Looter shooters are probably my favorite genre of games that aren’t MMOs. I absolutely love sifting through a massive pile of loot, while figuring out how to min-max whatever build I’m working on at the time. Whether it’s The Division, Warframe, or Destiny 2, they all scratch that itch I have of having way too many things to go through and nowhere near enough time to actually use any of it.
Destiny 2 fills this niche by way of a traditional first-person shooter, set in a hyper futuristic world that plays sort of similar to Halo games of old. You have three classes: Titan, Hunter, and Warlock, and each of them can branch into one of four elements: Solar, Void, Arc, and Stasis. Furthermore, each element has three different specs within them. Twelve different specs among each class, totaling 36 across the whole game, not including variations of one spec or build. This also doesn’t include weapon perks or stat builds or anything. There’s quite a lot of moving parts that you can put together very neatly.
I’ve played Destiny 2 since day 1, and the launch was iight. The story wasn’t terrible, the gameplay was phenomenal, and it was incredibly optimized and ran very well on my machine. The end game, however, was very shallow. There wasn’t much to do, and the loot wasn’t very fulfilling at all. PVP was fun, but the meta was very quickly figured out, as the famed MIDA Multi-Tool ran rampant for quite a while. Build diversity was decent, but there were clear underperformers and it took away from a lot of what I wanted out of a looter shooter.
I still played despite these problems, because there really wasn’t too much going on in this genre up until this point. I had done everything I could want to do in Warframe (had been playing that since Beta, way back in I think 2011?), I was firmly disgruntled with the direction The Division was going in, and everyone I knew was playing it.
Curse of Osiris was the first expansion to be released, and it was very whatever.

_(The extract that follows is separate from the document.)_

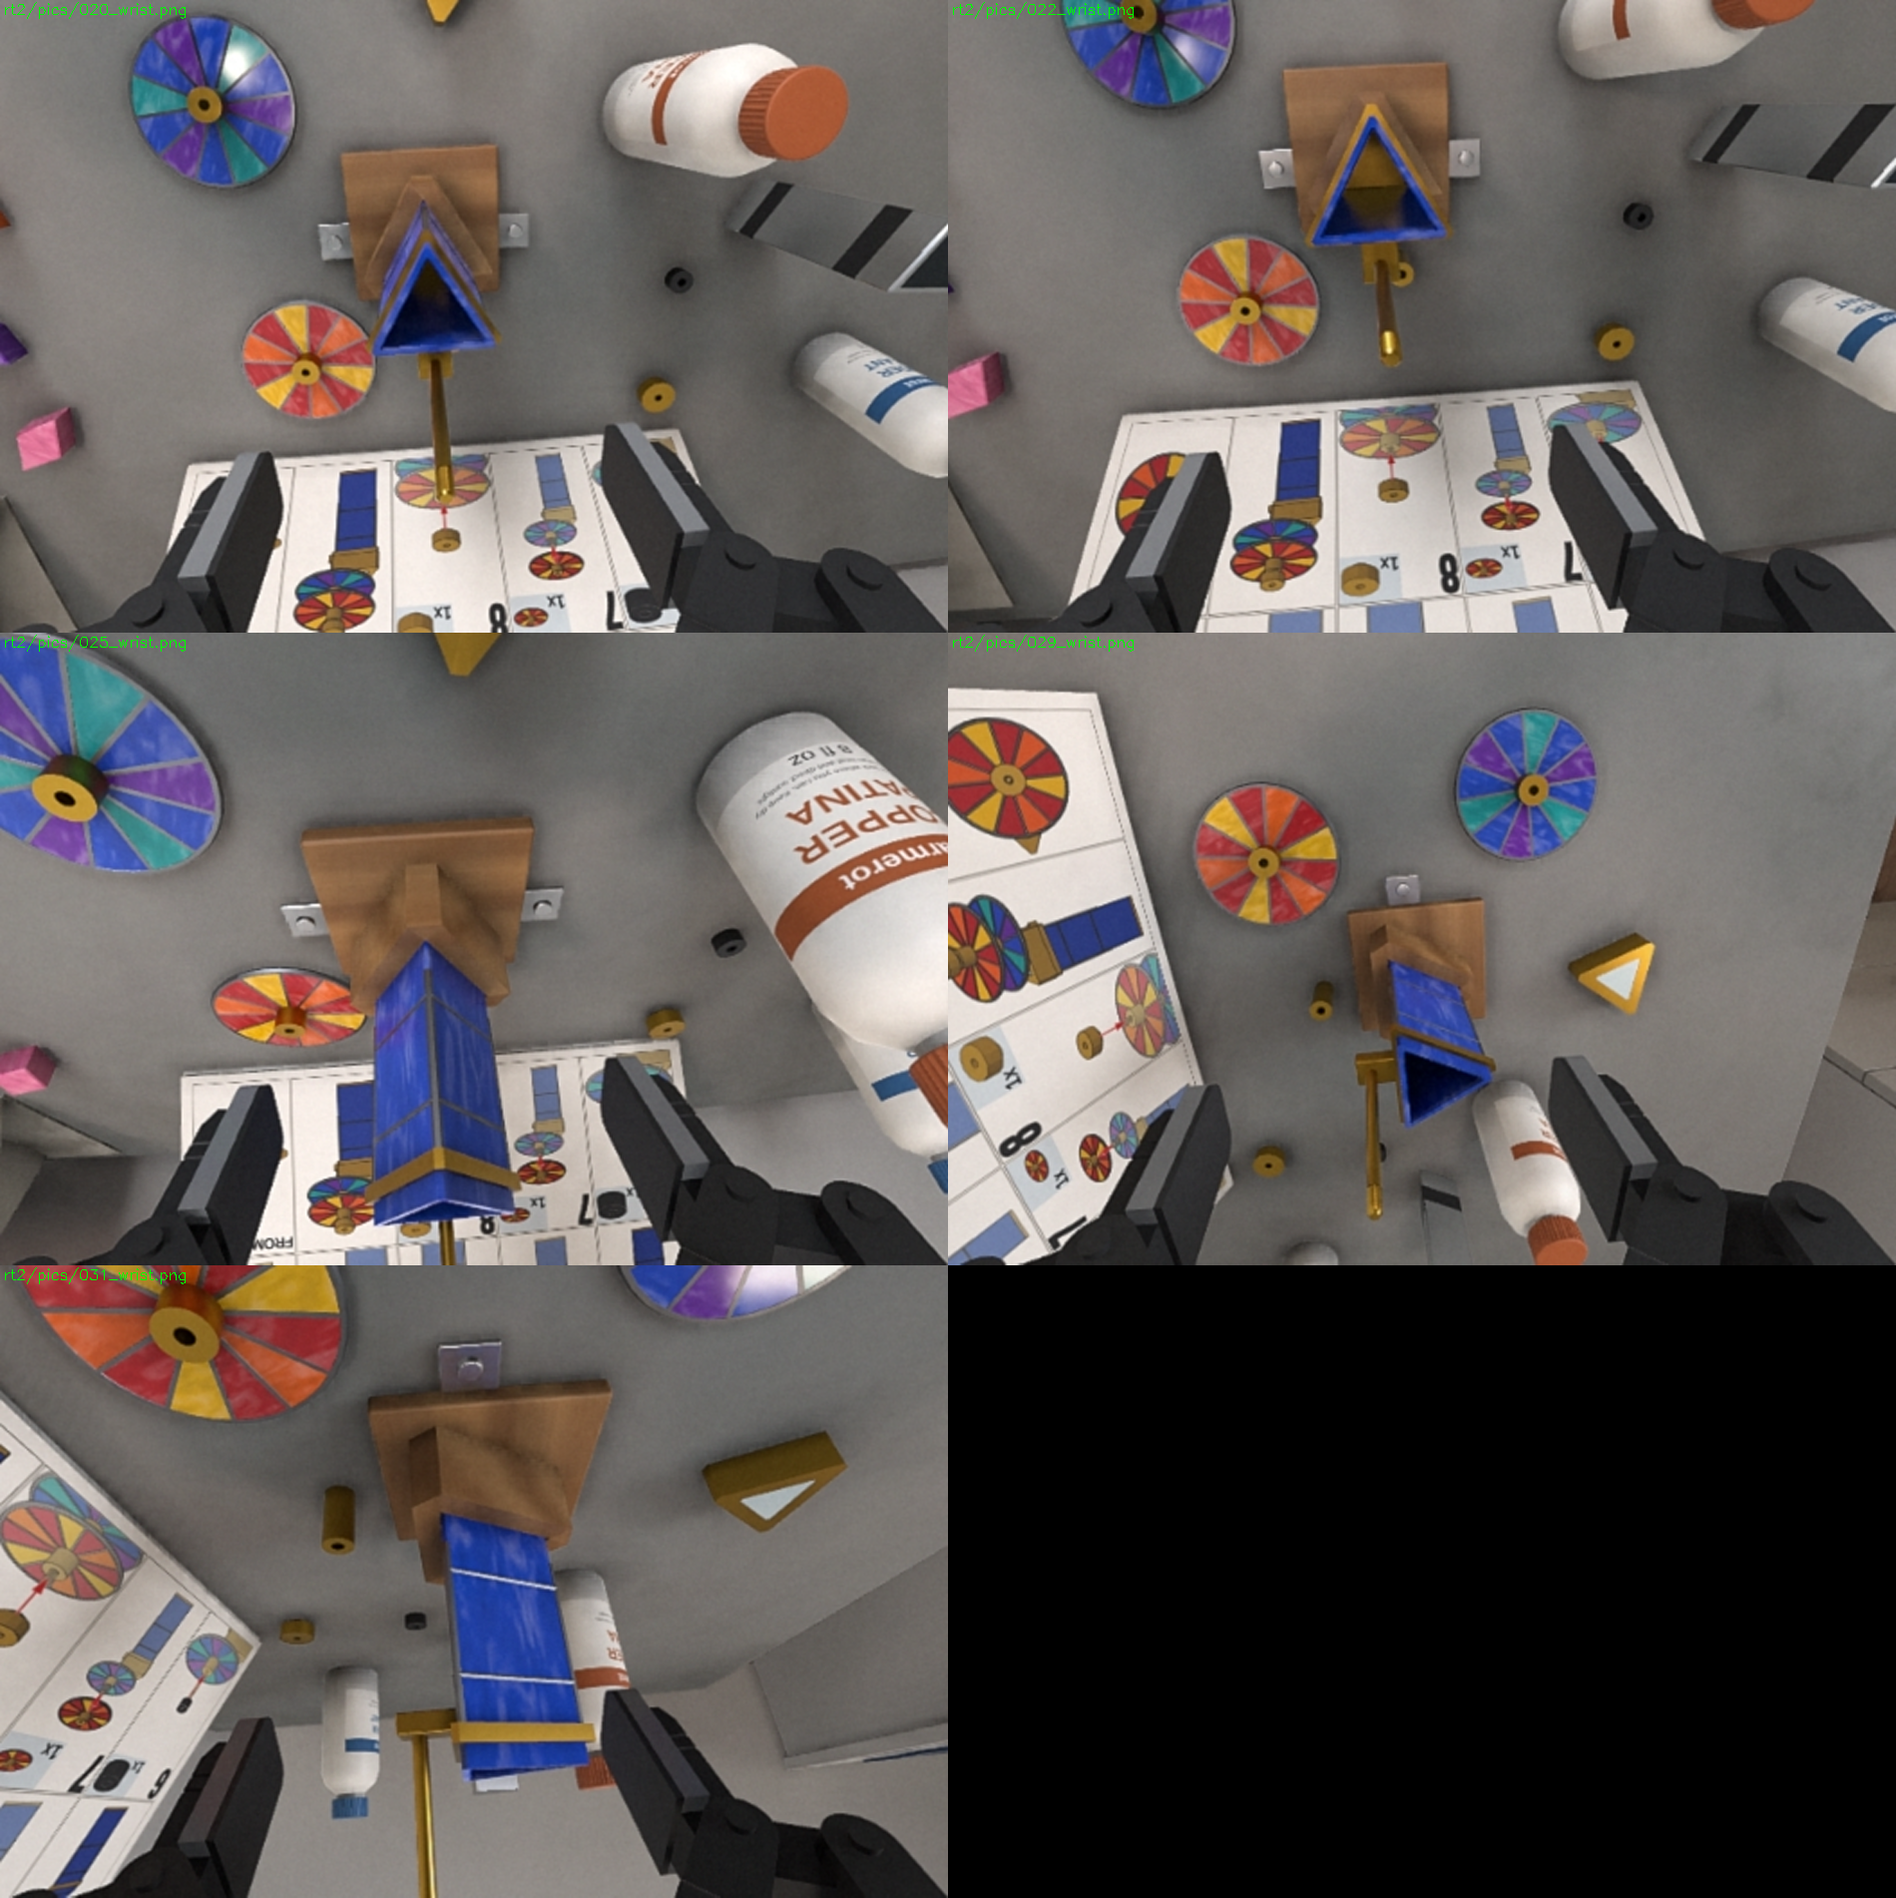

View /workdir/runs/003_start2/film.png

I honestly could not tell you what actually was in that expansion save the Strikes, which, by the way, had the exact same starting point and layout up until a certain checkpoint, where it then turned into one of, I believe, three instances. I’ll never forget the reveal of the expansion, and the devs completed an open world event and they received two useless pieces of blue gear as a reward. Nothing really epitomized how the game was going more than that moment to me.
It wasn’t good.
At this point, I only really had the Leviathan Raid and daily stuff to tide me over, I eventually stopped because of the aforementioned shallowness of it all. I would wade and trough through from time to time, but it just wasn’t enough.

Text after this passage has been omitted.